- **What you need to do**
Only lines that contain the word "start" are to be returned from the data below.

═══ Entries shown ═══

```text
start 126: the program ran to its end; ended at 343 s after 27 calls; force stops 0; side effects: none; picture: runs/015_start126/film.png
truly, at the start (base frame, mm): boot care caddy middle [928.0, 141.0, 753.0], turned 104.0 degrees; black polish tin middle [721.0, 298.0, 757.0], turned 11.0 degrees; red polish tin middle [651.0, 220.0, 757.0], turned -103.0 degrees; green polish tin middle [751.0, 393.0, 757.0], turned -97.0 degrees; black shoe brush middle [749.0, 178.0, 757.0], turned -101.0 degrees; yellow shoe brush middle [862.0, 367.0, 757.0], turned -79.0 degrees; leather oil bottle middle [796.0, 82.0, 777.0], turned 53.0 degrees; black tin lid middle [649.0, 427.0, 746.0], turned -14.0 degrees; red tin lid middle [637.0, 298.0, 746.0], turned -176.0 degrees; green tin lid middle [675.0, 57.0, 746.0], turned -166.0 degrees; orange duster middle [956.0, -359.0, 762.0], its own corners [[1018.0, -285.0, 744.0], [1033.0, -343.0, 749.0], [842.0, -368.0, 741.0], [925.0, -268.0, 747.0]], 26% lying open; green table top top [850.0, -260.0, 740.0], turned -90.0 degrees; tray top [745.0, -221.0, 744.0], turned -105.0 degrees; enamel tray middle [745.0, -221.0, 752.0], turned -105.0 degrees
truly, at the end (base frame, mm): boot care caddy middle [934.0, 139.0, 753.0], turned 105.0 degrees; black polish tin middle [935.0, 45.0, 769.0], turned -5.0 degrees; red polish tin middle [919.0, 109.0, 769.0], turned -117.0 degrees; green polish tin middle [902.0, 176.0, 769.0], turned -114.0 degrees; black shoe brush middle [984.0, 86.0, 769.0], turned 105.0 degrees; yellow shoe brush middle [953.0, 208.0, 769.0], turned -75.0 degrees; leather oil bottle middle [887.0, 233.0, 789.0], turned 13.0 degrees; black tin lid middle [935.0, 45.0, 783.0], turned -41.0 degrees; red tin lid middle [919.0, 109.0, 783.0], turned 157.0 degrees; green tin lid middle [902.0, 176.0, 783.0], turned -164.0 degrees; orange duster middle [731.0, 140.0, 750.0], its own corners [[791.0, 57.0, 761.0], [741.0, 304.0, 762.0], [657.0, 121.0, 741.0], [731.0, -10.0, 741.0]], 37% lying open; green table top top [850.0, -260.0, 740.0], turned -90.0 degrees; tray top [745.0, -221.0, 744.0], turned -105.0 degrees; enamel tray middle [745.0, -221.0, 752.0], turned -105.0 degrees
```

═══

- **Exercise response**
start 126: the program ran to its end; ended at 343 s after 27 calls; force stops 0; side effects: none; picture: runs/015_start126/film.png
truly, at the start (base frame, mm): boot care caddy middle [928.0, 141.0, 753.0], turned 104.0 degrees; black polish tin middle [721.0, 298.0, 757.0], turned 11.0 degrees; red polish tin middle [651.0, 220.0, 757.0], turned -103.0 degrees; green polish tin middle [751.0, 393.0, 757.0], turned -97.0 degrees; black shoe brush middle [749.0, 178.0, 757.0], turned -101.0 degrees; yellow shoe brush middle [862.0, 367.0, 757.0], turned -79.0 degrees; leather oil bottle middle [796.0, 82.0, 777.0], turned 53.0 degrees; black tin lid middle [649.0, 427.0, 746.0], turned -14.0 degrees; red tin lid middle [637.0, 298.0, 746.0], turned -176.0 degrees; green tin lid middle [675.0, 57.0, 746.0], turned -166.0 degrees; orange duster middle [956.0, -359.0, 762.0], its own corners [[1018.0, -285.0, 744.0], [1033.0, -343.0, 749.0], [842.0, -368.0, 741.0], [925.0, -268.0, 747.0]], 26% lying open; green table top top [850.0, -260.0, 740.0], turned -90.0 degrees; tray top [745.0, -221.0, 744.0], turned -105.0 degrees; enamel tray middle [745.0, -221.0, 752.0], turned -105.0 degrees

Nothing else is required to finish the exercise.